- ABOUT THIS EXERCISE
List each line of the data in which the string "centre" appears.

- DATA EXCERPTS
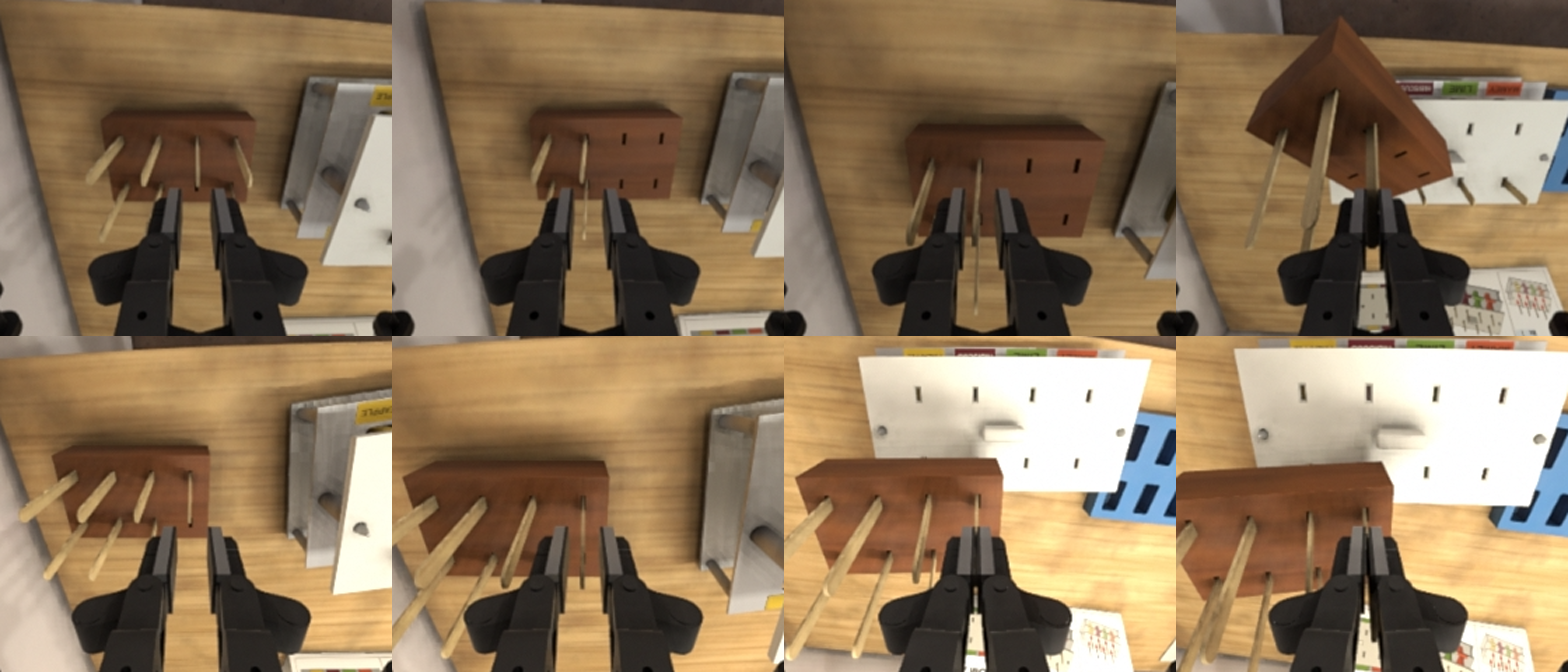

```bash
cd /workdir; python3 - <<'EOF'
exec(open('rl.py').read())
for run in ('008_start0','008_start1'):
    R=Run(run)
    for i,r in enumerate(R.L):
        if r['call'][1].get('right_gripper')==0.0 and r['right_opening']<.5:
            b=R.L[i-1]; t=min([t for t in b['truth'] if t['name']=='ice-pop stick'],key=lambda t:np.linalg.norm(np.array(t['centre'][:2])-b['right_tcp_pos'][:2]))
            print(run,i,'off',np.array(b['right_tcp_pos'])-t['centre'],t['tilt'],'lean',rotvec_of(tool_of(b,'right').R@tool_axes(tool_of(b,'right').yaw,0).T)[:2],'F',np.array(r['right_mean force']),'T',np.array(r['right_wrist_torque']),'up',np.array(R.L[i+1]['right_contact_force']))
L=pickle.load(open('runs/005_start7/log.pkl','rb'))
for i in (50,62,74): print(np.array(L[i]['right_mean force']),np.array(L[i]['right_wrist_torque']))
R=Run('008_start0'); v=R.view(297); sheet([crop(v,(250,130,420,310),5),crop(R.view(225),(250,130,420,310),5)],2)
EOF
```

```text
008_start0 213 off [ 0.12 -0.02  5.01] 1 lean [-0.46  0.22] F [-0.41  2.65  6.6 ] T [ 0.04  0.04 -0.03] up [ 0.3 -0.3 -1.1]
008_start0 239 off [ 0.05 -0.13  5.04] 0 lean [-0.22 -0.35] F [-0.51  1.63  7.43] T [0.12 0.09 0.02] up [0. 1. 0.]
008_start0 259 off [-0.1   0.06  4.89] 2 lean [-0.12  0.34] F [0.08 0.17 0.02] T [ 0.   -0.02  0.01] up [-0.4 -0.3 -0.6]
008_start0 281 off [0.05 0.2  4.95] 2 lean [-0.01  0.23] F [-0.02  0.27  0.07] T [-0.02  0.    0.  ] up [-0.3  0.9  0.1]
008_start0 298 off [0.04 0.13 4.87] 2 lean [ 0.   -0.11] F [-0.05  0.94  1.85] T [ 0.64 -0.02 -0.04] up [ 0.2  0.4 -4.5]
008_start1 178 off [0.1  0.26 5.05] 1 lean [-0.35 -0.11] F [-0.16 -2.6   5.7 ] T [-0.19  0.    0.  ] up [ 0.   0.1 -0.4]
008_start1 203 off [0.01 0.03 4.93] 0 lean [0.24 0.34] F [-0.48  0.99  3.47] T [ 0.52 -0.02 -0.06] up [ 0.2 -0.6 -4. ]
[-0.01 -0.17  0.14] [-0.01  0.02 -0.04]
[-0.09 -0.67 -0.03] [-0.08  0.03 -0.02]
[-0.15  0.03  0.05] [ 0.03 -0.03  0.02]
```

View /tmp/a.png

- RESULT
            b=R.L[i-1]; t=min([t for t in b['truth'] if t['name']=='ice-pop stick'],key=lambda t:np.linalg.norm(np.array(t['centre'][:2])-b['right_tcp_pos'][:2]))
            print(run,i,'off',np.array(b['right_tcp_pos'])-t['centre'],t['tilt'],'lean',rotvec_of(tool_of(b,'right').R@tool_axes(tool_of(b,'right').yaw,0).T)[:2],'F',np.array(r['right_mean force']),'T',np.array(r['right_wrist_torque']),'up',np.array(R.L[i+1]['right_contact_force']))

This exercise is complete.